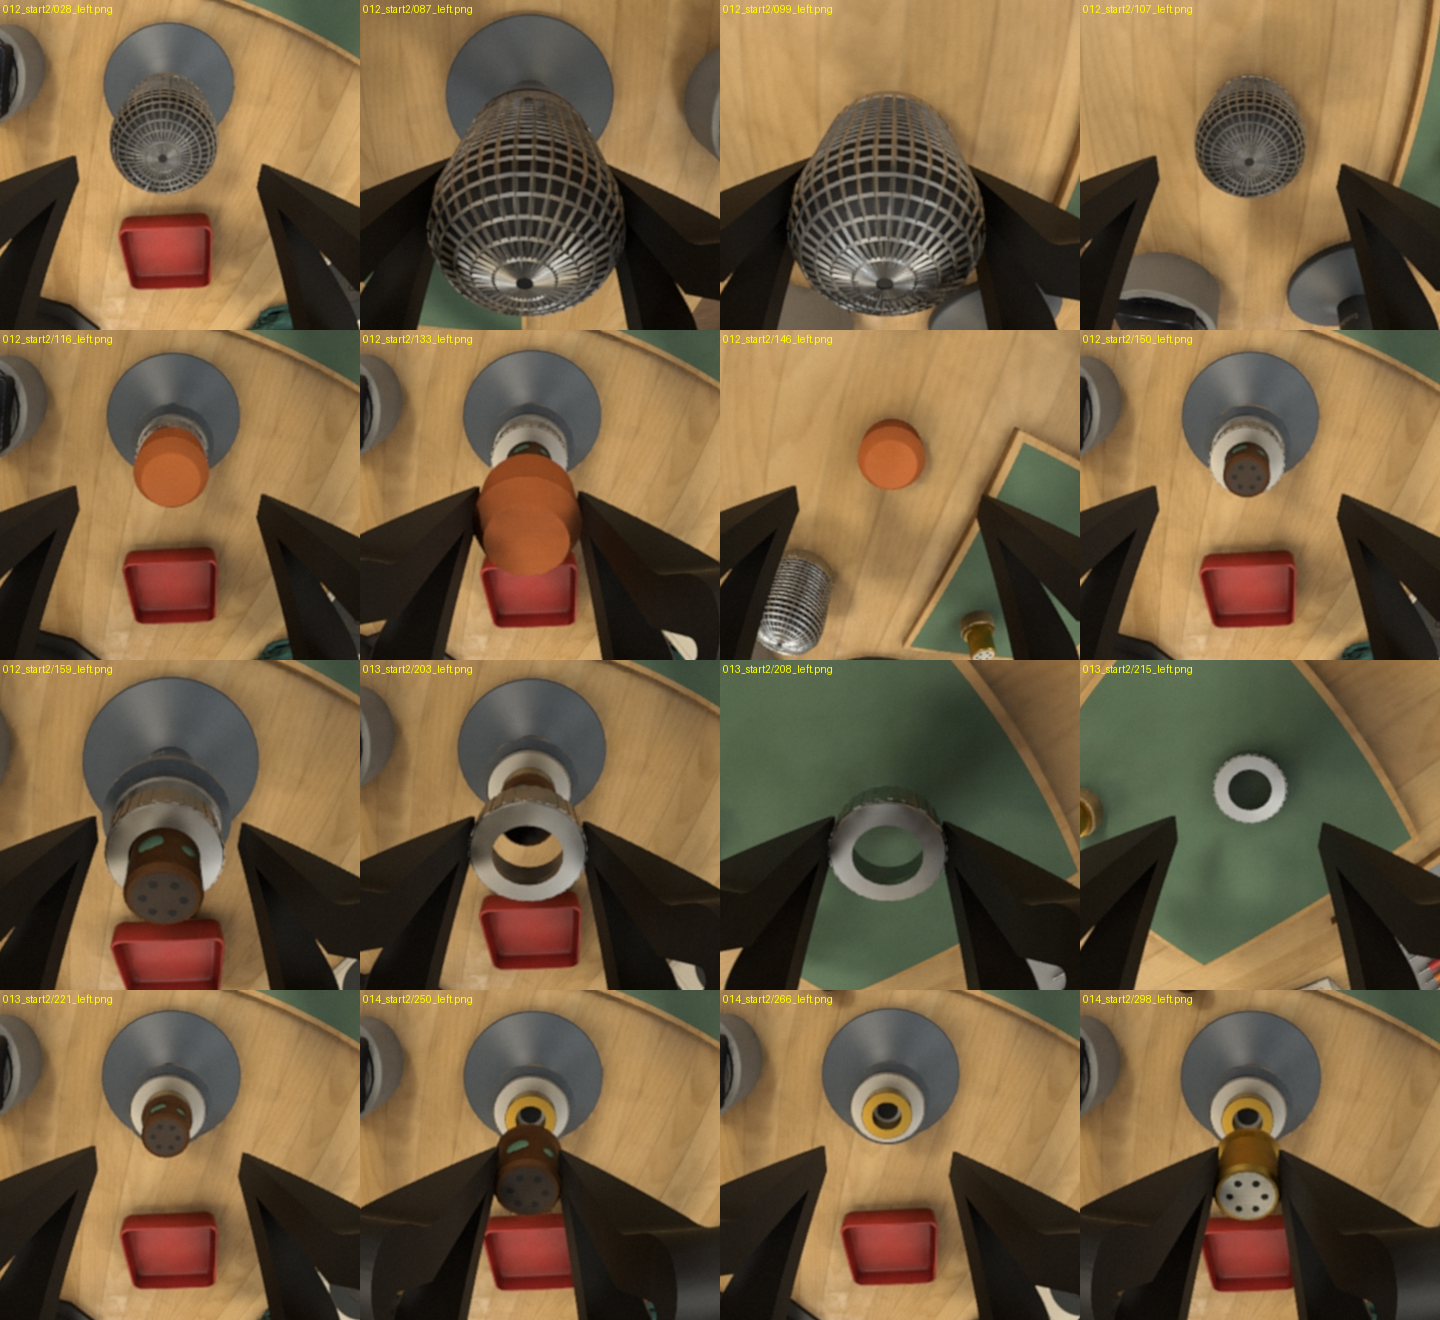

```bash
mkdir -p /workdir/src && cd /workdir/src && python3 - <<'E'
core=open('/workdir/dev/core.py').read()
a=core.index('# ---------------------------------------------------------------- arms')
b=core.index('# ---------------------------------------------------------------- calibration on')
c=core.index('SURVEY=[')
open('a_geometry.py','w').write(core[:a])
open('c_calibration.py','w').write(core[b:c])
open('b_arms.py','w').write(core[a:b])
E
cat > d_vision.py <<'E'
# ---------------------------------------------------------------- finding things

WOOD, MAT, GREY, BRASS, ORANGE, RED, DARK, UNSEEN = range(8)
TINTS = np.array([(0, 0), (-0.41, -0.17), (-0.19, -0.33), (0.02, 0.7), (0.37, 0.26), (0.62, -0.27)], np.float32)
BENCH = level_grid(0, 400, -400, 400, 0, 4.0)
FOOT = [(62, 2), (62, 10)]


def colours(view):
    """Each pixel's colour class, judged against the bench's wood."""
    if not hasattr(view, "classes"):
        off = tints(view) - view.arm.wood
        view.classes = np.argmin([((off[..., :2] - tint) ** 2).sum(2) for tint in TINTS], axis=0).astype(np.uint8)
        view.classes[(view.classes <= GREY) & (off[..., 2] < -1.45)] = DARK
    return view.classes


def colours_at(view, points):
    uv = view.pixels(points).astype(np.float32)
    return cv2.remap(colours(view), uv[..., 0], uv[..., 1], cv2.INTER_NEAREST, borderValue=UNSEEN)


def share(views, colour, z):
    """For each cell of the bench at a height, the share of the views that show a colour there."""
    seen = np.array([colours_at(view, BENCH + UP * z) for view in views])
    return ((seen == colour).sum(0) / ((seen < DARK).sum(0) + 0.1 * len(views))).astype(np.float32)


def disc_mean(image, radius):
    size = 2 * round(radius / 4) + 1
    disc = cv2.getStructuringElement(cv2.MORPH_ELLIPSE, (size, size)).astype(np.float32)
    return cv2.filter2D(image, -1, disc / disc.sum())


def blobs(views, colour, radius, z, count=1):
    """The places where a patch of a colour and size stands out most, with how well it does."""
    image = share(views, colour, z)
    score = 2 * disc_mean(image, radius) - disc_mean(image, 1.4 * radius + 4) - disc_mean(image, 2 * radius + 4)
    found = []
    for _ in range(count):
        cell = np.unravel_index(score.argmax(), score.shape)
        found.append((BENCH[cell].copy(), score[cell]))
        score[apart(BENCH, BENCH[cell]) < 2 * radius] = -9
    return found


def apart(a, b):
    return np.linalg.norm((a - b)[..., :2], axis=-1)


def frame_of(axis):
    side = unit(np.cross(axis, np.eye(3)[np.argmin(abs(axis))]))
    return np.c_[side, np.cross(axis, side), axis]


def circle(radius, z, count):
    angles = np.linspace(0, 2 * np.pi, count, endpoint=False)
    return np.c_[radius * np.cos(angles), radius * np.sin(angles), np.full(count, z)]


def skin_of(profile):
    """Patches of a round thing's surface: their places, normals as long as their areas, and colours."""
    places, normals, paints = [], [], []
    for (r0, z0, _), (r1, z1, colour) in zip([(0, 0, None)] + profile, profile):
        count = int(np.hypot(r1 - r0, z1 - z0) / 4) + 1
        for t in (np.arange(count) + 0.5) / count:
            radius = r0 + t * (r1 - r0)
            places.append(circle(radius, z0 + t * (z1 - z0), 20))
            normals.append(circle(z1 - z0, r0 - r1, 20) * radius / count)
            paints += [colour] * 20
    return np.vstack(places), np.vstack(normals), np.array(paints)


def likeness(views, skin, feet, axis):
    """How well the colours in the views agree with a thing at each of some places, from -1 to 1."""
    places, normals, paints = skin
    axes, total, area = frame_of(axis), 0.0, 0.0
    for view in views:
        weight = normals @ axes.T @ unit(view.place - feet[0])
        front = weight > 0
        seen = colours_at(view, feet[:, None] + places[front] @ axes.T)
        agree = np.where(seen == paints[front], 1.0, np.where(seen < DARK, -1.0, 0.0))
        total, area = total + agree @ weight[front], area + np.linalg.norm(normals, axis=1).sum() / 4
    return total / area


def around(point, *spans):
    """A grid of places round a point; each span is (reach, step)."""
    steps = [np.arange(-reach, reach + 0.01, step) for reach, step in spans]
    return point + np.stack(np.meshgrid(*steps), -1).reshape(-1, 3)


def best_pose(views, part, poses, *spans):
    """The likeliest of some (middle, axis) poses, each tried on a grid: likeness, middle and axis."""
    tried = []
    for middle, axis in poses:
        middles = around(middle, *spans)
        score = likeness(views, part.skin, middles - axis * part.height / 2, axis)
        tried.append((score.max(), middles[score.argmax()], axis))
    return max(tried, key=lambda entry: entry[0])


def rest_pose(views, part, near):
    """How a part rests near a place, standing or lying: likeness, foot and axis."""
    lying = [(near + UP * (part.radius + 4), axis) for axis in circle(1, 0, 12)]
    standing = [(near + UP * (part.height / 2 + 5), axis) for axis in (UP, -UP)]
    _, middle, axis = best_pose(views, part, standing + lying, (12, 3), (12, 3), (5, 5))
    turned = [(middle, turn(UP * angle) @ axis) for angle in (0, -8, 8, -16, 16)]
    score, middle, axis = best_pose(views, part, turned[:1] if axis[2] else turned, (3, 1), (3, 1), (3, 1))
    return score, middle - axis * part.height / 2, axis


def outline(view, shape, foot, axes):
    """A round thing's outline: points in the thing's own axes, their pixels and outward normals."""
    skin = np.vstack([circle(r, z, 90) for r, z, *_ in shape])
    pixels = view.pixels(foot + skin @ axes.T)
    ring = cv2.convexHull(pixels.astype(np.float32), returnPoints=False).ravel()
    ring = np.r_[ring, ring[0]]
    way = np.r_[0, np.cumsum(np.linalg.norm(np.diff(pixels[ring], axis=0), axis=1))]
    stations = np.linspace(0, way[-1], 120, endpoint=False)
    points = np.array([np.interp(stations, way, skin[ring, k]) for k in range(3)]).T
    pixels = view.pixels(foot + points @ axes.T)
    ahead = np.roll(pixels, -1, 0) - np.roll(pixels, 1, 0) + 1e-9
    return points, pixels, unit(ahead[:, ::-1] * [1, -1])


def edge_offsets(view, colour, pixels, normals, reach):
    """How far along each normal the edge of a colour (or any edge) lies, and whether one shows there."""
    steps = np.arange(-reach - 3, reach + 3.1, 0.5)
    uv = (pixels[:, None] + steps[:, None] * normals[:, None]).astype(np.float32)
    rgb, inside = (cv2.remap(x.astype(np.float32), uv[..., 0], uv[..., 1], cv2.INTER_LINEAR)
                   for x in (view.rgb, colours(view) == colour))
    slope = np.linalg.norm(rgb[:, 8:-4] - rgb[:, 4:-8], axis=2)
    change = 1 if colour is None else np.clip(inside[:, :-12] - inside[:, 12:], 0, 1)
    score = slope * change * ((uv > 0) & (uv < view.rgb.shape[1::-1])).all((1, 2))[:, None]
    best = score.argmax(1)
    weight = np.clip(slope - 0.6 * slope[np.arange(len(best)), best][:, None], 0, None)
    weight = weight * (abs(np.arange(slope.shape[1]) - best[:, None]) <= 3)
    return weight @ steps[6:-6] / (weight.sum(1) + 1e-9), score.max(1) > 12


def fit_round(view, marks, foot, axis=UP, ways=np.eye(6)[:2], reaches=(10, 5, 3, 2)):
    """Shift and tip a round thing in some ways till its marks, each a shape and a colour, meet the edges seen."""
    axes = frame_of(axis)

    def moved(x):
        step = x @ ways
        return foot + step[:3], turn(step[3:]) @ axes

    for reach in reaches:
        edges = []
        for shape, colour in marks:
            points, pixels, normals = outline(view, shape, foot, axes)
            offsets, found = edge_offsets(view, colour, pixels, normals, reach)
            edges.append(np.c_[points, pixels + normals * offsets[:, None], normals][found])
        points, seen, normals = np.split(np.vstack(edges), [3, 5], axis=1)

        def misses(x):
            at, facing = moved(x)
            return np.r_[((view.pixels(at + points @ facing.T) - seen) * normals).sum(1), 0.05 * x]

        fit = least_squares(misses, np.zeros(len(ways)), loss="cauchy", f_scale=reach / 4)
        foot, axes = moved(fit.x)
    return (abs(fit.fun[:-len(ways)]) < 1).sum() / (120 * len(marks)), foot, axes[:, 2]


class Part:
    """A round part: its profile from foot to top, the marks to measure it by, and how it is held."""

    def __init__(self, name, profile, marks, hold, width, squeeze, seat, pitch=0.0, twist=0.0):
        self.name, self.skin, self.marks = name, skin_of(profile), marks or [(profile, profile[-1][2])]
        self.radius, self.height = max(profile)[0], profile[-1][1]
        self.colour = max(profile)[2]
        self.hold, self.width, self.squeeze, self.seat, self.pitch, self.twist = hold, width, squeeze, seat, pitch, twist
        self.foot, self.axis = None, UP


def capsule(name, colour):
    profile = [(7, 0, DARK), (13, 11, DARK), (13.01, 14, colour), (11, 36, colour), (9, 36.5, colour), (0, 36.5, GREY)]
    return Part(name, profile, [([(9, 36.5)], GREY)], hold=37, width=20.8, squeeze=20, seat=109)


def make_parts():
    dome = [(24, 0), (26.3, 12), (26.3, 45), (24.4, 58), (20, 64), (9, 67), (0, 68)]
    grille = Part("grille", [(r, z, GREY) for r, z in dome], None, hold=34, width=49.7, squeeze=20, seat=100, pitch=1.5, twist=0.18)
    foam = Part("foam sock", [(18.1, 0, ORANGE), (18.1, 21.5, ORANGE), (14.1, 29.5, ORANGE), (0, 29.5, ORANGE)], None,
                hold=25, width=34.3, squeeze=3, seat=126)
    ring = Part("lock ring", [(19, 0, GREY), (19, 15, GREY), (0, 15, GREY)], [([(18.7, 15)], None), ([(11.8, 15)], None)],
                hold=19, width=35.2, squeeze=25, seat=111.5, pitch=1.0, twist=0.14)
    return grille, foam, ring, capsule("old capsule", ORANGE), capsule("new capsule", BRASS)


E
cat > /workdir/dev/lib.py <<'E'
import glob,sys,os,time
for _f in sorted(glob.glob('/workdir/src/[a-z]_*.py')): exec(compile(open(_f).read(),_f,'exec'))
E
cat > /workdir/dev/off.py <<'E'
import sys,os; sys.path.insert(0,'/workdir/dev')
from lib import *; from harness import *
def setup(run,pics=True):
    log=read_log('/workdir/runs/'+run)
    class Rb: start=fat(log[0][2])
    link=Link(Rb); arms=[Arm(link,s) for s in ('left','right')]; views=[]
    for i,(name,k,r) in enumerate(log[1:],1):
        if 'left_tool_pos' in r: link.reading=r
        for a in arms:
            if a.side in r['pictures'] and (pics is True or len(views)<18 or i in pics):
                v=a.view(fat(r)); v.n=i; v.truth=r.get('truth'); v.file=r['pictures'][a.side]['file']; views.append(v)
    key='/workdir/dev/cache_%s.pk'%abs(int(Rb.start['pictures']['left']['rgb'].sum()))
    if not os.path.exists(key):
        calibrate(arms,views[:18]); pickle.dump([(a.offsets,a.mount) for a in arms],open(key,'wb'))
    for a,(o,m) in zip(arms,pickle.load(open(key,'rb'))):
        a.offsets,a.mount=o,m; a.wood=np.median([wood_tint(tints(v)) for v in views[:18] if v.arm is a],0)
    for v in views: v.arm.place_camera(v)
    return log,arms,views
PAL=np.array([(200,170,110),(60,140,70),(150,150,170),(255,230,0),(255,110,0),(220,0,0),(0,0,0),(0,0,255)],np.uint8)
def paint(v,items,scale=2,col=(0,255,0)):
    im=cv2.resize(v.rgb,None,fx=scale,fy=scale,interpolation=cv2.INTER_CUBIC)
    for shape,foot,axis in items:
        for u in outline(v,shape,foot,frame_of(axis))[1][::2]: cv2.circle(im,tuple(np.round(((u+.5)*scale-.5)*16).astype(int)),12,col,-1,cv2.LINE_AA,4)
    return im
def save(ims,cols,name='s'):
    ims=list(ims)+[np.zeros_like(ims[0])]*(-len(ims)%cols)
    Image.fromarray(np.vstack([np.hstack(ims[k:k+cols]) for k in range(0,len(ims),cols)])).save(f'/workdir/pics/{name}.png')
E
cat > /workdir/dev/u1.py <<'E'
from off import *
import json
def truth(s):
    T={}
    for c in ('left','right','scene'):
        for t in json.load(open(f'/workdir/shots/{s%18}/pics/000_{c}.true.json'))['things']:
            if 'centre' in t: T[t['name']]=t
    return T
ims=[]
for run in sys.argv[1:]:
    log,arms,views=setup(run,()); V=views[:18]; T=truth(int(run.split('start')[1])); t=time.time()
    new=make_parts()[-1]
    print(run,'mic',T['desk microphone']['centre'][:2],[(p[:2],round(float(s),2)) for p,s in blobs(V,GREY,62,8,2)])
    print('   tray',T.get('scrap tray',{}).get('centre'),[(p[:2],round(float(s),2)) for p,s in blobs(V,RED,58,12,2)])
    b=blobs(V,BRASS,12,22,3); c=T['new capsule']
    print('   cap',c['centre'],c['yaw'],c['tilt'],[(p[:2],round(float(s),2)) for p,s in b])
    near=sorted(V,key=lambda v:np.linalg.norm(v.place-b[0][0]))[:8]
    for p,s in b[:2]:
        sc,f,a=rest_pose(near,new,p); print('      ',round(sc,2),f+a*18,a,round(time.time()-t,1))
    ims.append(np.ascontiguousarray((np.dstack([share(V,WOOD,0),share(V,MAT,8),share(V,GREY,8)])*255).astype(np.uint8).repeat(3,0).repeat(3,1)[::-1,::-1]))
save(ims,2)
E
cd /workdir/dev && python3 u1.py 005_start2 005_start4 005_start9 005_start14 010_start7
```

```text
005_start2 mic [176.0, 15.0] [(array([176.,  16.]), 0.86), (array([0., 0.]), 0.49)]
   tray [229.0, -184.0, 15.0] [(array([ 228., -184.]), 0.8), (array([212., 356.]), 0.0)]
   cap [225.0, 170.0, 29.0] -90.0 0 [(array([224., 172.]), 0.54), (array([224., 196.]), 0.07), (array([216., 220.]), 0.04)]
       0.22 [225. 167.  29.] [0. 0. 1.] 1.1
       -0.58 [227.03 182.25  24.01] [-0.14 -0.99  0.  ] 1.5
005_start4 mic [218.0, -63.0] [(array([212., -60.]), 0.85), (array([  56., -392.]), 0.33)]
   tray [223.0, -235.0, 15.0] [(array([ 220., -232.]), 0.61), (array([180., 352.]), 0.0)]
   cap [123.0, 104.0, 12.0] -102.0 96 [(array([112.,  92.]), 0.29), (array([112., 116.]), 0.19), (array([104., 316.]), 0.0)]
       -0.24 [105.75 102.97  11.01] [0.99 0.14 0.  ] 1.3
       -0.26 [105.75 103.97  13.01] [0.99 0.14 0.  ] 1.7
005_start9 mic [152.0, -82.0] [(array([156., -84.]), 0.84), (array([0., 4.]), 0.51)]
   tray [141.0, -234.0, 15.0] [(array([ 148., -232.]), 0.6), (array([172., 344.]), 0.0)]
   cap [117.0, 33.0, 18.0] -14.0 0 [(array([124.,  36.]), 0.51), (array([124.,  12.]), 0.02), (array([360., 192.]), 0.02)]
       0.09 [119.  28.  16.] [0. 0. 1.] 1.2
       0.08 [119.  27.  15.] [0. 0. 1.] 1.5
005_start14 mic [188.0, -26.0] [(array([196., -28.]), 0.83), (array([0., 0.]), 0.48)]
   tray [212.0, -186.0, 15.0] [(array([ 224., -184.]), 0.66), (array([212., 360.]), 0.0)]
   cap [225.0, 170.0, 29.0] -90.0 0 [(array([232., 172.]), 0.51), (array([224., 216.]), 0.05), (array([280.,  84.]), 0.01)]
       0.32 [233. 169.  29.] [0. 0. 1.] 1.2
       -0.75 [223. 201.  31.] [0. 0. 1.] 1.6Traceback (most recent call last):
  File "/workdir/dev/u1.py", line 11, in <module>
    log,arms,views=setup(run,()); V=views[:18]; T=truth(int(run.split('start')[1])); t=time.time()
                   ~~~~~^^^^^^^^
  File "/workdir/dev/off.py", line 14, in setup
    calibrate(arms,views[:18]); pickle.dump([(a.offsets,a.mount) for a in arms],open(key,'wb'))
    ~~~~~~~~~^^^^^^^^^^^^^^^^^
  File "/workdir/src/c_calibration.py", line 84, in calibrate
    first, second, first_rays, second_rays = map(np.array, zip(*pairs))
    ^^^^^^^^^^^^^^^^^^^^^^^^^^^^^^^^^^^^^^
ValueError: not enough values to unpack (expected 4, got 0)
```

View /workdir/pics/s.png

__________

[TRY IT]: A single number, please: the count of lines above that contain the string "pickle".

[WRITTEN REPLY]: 3